The automated vehicle market is predicted to be big news, both in terms of GDP growth of the auto market itself, but also across a large supply chain ecosystem and broader sustainability goals.
The automated vehicle market is predicted to have a very lucrative future. Estimates vary – Forbes reported1 a study which predicted that the market would grow from $54.23 billion in 2019 to $556.67 billion in 20262, the UK’s Transport Systems Catapult, estimated that the UK market for connected and automated vehicles would be worth £28bn by 2035, capturing 3% of the £907bn global market3, whilst Intel predict that autonomous driving technology will enable a new “Passenger Economy” worth US$7 trillion by 20504. Exact figures aside, it promises to be a vast area of potential growth – both direct and indirect, supporting broader economic wellbeing and productivity.

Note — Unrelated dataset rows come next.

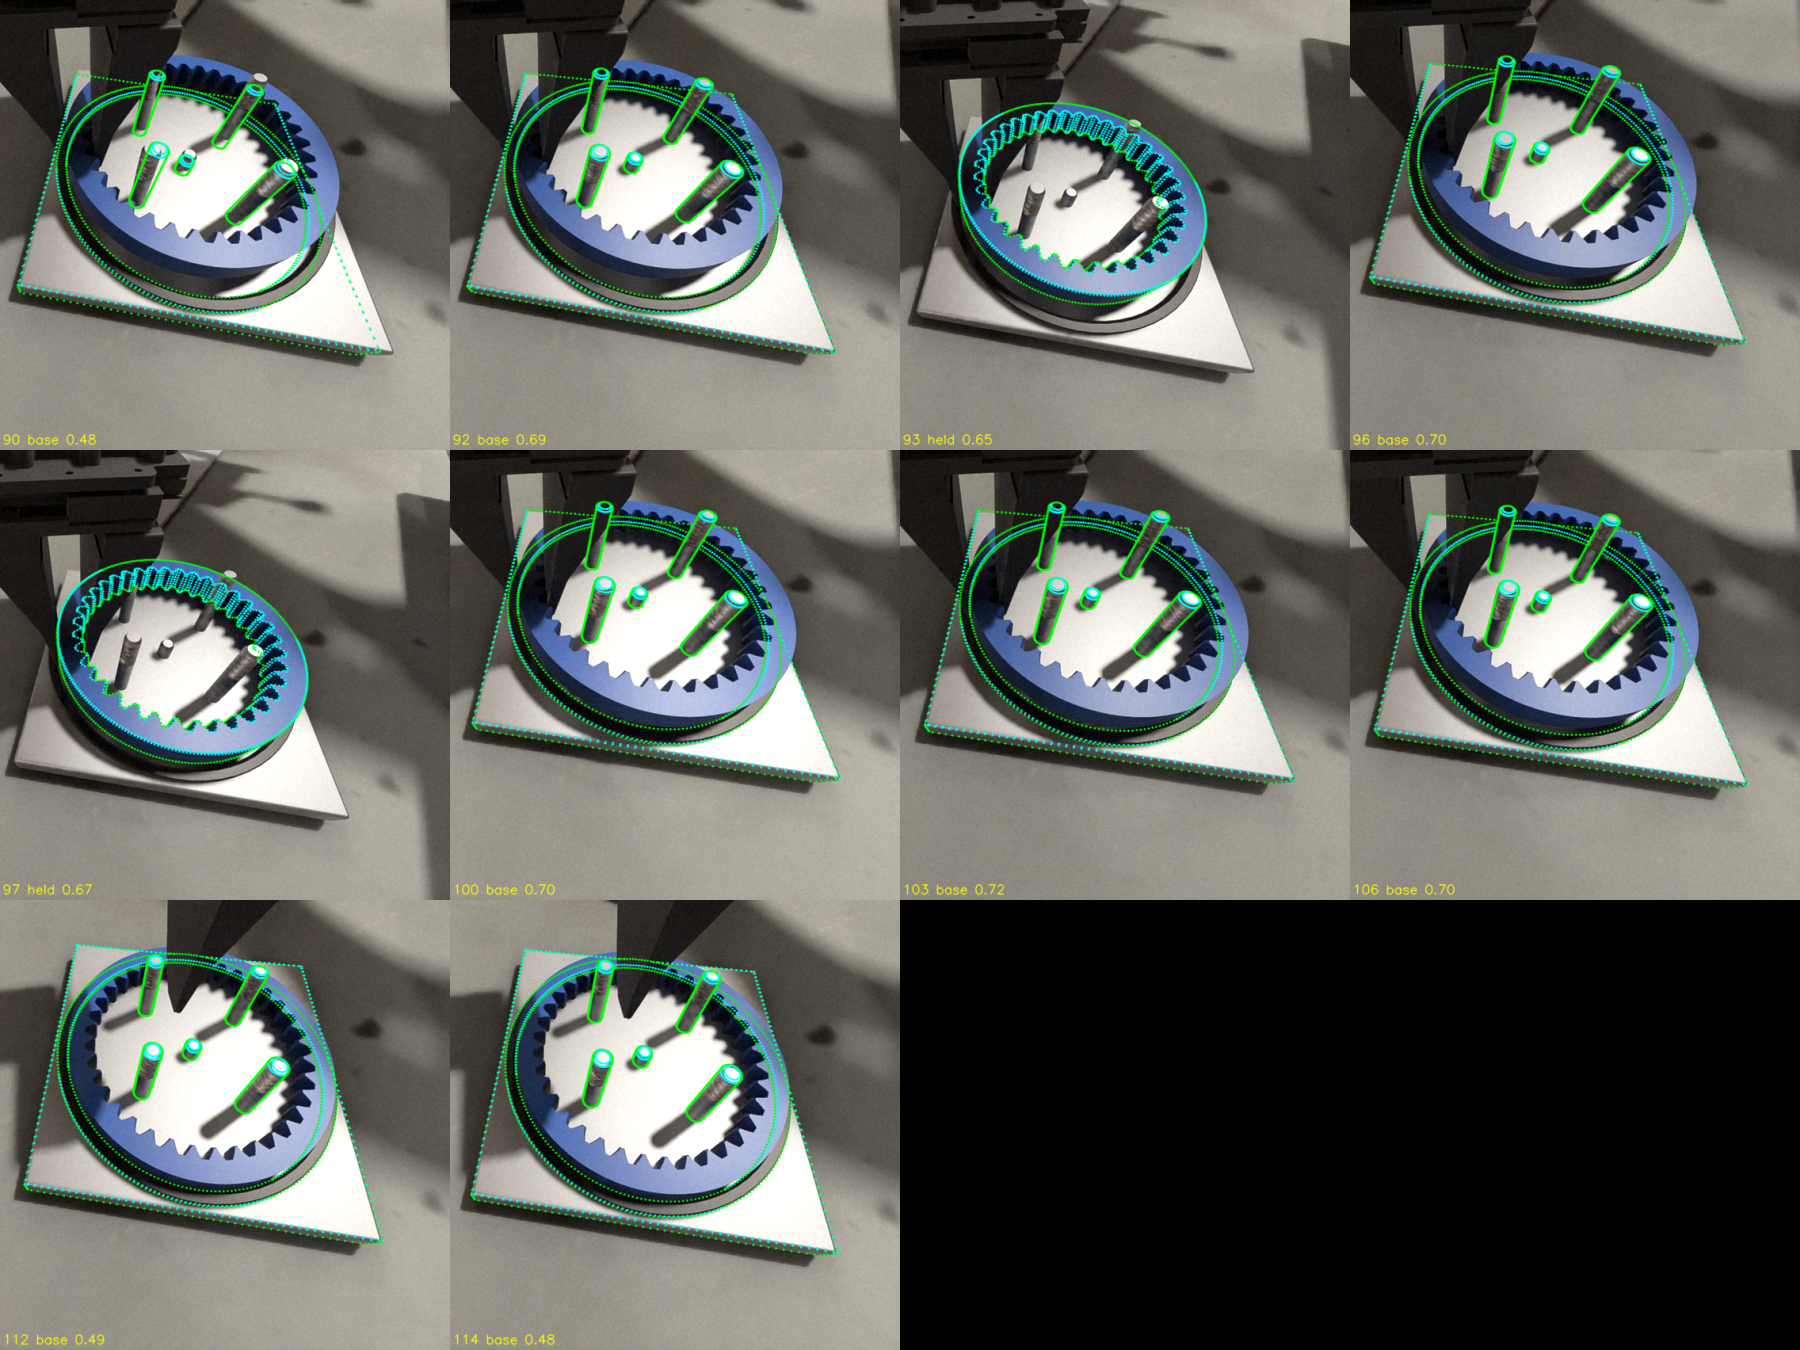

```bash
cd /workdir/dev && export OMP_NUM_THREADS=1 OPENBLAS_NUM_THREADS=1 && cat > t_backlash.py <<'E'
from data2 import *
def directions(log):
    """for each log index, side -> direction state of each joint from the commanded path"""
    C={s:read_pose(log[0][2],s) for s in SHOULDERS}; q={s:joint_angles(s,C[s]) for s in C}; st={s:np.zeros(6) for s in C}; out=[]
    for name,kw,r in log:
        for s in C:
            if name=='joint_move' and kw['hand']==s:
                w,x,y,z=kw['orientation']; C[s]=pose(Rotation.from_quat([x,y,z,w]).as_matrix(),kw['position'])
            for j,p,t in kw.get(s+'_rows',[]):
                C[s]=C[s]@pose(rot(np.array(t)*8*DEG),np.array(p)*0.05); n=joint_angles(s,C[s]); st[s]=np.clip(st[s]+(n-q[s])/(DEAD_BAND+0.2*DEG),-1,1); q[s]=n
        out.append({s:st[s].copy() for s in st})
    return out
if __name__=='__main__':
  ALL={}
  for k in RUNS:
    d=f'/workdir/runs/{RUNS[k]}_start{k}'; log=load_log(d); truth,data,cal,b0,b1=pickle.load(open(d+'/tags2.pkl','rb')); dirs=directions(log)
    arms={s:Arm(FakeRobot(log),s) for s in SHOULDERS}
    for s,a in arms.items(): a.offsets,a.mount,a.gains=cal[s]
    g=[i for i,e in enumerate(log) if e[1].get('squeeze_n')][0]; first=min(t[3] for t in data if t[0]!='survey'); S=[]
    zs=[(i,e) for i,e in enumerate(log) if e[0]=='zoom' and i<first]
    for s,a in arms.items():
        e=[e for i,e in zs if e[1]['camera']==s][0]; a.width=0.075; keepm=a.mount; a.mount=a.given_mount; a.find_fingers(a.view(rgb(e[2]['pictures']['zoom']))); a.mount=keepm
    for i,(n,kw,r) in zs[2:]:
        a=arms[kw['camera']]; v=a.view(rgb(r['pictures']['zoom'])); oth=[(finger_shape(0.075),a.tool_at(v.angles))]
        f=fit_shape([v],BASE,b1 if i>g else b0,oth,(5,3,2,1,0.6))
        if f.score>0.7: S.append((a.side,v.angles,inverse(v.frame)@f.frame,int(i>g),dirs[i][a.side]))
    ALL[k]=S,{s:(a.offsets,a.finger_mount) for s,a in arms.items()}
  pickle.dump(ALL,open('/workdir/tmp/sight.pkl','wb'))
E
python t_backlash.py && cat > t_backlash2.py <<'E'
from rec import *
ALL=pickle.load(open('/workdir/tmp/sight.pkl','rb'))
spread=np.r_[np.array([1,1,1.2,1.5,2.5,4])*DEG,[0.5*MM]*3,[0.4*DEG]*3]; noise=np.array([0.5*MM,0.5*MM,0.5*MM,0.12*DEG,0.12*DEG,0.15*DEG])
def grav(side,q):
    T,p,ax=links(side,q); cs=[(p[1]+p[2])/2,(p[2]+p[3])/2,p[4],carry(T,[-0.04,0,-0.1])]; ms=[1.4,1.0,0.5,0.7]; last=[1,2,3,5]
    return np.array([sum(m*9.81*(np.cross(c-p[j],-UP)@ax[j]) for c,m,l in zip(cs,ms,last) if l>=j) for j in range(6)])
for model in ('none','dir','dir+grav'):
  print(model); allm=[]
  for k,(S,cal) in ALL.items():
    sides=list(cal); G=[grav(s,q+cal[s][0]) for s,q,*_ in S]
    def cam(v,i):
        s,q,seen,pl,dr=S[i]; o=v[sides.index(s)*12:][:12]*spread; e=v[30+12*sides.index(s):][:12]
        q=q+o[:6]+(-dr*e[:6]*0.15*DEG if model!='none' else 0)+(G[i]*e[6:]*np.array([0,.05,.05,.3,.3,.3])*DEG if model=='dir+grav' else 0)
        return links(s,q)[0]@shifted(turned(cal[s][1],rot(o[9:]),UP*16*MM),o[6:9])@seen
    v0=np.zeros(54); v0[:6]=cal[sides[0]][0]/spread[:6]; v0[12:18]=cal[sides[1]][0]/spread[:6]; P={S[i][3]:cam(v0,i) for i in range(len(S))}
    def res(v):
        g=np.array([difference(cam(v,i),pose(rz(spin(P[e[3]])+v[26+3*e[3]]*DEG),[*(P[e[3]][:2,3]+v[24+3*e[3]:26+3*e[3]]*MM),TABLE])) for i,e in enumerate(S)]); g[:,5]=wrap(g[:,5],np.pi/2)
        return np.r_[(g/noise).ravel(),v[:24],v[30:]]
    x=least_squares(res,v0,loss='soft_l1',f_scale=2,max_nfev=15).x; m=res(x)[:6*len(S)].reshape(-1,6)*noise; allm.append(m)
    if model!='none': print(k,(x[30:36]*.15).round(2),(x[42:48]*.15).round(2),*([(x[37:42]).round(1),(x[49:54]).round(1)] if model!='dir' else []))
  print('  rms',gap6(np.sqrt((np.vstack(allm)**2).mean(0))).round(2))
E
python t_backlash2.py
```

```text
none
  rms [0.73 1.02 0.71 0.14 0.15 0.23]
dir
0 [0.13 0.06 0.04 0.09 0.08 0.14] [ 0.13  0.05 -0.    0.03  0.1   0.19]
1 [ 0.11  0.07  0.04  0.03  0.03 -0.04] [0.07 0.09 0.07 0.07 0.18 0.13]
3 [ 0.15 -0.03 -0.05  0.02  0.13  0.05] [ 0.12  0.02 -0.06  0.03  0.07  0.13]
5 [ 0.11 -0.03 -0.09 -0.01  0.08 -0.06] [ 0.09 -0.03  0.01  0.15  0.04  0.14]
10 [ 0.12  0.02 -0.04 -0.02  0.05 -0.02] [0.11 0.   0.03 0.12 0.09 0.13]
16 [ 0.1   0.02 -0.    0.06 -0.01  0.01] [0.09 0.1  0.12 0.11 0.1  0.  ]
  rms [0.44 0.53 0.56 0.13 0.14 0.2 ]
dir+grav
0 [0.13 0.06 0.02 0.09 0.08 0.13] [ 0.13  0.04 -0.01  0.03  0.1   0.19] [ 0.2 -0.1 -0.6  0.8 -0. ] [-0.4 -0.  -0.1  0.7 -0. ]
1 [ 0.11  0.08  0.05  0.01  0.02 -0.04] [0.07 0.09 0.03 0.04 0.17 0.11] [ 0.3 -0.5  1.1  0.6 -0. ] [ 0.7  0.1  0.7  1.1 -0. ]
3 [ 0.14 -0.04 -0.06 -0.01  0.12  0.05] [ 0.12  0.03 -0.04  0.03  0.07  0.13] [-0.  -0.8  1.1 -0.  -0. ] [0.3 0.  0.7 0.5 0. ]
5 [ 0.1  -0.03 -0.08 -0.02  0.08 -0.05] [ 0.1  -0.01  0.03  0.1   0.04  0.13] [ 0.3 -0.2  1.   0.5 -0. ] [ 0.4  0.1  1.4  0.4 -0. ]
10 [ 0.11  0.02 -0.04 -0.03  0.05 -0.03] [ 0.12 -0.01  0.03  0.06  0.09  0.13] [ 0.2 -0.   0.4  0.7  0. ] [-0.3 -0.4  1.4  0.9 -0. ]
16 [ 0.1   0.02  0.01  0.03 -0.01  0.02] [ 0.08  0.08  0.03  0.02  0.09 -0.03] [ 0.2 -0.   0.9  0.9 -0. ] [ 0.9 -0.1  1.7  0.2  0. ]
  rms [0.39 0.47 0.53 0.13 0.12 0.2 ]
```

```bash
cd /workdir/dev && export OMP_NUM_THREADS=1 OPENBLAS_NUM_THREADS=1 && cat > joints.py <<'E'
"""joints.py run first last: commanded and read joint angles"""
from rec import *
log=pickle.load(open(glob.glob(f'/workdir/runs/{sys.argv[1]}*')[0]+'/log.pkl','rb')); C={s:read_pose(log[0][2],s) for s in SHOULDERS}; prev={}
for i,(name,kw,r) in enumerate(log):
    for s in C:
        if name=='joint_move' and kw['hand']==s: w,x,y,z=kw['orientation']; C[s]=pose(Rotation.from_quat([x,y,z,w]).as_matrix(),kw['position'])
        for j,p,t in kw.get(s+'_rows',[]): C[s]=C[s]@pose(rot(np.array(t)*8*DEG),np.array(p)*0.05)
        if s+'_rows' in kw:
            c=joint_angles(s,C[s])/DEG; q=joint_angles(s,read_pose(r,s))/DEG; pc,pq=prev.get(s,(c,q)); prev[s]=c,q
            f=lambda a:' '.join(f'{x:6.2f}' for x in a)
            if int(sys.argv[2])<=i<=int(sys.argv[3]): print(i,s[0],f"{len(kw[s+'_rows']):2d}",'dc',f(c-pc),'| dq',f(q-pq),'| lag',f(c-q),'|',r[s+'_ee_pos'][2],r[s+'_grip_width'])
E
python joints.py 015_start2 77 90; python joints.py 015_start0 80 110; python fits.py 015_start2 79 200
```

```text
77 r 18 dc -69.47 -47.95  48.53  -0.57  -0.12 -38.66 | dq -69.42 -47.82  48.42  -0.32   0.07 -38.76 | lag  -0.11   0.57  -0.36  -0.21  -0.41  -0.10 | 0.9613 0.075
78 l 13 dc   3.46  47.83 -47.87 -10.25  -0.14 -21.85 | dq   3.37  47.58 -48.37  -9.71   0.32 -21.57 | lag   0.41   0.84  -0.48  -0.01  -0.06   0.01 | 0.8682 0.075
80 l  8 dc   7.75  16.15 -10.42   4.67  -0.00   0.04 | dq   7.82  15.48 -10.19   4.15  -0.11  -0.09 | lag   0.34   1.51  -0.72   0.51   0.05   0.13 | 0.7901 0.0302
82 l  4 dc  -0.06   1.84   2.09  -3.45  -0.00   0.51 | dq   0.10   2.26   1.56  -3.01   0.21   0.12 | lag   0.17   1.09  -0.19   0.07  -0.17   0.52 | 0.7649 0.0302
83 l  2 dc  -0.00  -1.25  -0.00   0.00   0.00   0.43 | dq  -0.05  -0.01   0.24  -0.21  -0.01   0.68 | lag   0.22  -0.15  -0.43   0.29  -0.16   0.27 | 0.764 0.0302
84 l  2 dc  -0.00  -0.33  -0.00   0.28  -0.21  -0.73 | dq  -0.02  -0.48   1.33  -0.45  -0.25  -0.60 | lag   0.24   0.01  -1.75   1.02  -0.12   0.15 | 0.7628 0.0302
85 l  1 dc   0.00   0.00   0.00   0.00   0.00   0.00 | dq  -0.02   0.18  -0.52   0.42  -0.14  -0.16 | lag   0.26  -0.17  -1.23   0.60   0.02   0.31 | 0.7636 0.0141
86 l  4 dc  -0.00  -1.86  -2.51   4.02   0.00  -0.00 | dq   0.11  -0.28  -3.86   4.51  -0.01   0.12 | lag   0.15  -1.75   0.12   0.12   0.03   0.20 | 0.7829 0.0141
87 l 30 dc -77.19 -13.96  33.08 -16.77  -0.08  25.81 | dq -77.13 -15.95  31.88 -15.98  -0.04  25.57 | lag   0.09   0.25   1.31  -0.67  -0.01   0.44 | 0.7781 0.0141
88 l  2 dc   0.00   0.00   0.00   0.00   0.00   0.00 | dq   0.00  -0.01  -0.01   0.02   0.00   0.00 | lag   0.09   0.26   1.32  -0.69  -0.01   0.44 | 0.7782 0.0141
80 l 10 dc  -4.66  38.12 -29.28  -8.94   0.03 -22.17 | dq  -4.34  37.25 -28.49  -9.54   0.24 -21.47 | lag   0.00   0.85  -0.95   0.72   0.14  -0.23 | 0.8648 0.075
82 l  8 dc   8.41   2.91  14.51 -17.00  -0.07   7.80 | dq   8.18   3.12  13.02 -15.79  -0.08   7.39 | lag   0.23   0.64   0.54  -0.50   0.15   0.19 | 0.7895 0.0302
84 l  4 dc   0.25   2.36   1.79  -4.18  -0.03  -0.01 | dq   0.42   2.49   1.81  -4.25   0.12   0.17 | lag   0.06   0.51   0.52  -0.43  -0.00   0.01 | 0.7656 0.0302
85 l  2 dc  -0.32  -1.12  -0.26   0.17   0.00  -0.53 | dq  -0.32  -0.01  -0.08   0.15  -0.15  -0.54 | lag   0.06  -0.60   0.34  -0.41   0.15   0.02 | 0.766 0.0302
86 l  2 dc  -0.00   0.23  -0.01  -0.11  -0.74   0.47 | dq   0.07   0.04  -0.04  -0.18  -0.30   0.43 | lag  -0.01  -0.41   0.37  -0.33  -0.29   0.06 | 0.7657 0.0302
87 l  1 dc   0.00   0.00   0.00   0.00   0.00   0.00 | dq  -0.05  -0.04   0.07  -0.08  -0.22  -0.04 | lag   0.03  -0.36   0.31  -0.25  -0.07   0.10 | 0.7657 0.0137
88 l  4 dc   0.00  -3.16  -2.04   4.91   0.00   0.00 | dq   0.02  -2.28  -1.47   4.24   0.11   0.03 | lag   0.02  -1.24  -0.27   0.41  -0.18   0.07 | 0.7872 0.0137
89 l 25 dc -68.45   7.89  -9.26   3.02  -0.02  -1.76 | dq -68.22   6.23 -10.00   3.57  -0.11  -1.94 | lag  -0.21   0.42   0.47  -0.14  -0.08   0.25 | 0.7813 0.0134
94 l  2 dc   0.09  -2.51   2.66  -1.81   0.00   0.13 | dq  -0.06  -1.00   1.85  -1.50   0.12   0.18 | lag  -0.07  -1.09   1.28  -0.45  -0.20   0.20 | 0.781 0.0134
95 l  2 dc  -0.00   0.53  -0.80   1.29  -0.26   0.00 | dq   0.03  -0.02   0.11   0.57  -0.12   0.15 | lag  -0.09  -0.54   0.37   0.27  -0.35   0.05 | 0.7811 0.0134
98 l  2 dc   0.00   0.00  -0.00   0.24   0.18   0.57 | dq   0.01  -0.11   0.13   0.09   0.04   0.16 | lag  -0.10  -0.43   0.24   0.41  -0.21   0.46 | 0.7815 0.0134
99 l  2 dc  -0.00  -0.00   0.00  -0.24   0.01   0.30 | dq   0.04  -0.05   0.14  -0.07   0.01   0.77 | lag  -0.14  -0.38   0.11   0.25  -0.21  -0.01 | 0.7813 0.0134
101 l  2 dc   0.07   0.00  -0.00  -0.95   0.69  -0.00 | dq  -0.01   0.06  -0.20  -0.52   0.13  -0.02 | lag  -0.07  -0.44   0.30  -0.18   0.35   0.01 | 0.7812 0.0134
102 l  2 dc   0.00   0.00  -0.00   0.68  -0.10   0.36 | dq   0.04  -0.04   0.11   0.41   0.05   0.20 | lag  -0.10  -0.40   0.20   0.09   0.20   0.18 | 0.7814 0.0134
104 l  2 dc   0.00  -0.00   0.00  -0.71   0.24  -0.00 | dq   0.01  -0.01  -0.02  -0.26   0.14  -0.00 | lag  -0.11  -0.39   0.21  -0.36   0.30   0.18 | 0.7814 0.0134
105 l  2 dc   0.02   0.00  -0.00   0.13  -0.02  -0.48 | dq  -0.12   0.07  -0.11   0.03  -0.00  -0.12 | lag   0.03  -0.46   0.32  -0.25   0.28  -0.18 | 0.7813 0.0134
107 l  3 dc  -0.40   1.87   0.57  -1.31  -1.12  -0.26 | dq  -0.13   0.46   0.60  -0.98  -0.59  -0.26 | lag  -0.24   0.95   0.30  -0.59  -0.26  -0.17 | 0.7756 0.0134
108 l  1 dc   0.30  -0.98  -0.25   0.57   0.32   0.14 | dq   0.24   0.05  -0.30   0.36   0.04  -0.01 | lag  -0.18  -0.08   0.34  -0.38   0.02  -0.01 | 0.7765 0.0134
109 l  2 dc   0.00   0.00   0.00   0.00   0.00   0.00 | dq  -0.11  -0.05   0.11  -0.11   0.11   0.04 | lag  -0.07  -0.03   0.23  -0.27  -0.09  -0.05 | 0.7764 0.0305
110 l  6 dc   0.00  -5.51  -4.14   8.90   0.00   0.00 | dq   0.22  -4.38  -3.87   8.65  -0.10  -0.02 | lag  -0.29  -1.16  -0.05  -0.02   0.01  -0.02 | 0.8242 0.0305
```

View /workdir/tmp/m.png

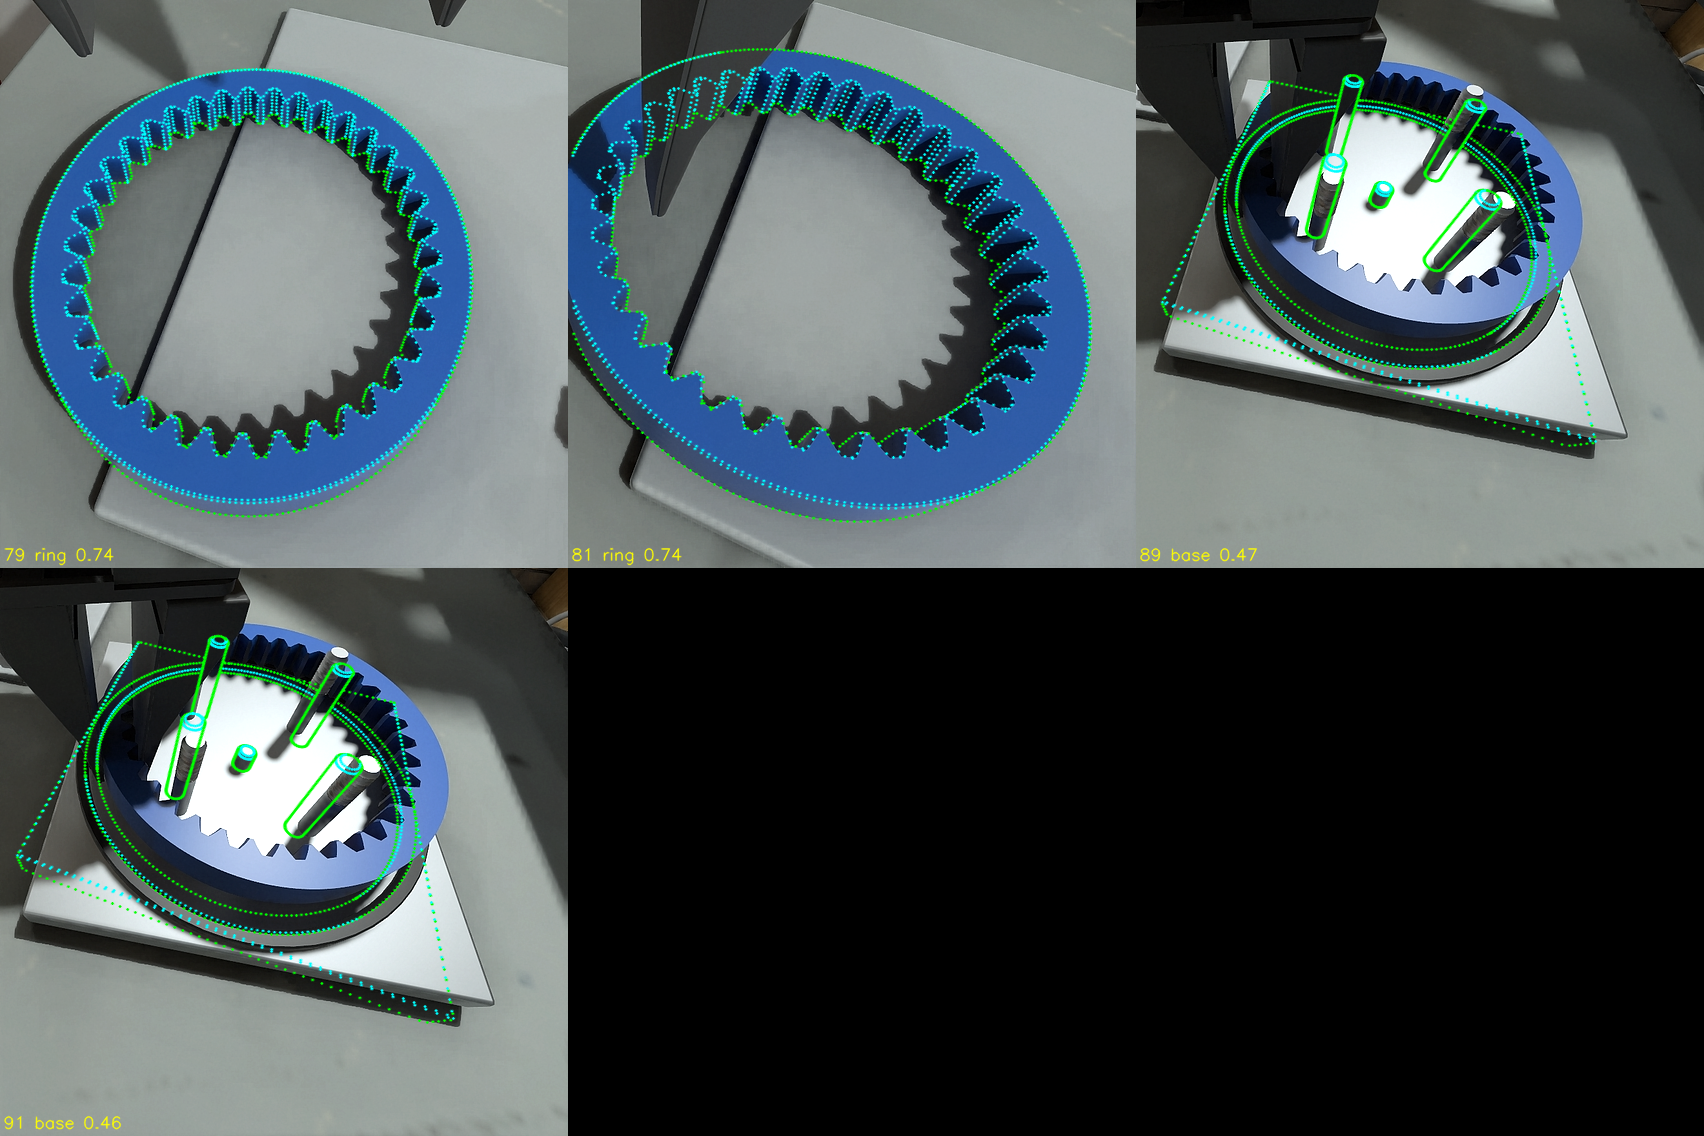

The development of the automated vehicle (AV’s) and connected automated vehicles (CAVs) has an interdependency with the development of connected or smart cities. The UN predicts5 that the urban population is expected to grow by 63% between 2014 and 2050, against the 32% total population growth in the same period. The move to smart cities is driven by this increasing urbanisation, stress on resources, the need to tackle inadequate infrastructure and the subsequent rising environmental challenges6. Automated vehicles will play an important role in managing the megacities of the future. As hubs of GDP (80% of the worlds GDP is created in cities7), cities play an important role in the success of nations. Managing congestion, increasing safety, helping to meet sustainability goals and driving down the
cost of transportation to tackle poverty and exclusion are just some of the benefits which could be realised by a truly connected autonomous vehicles.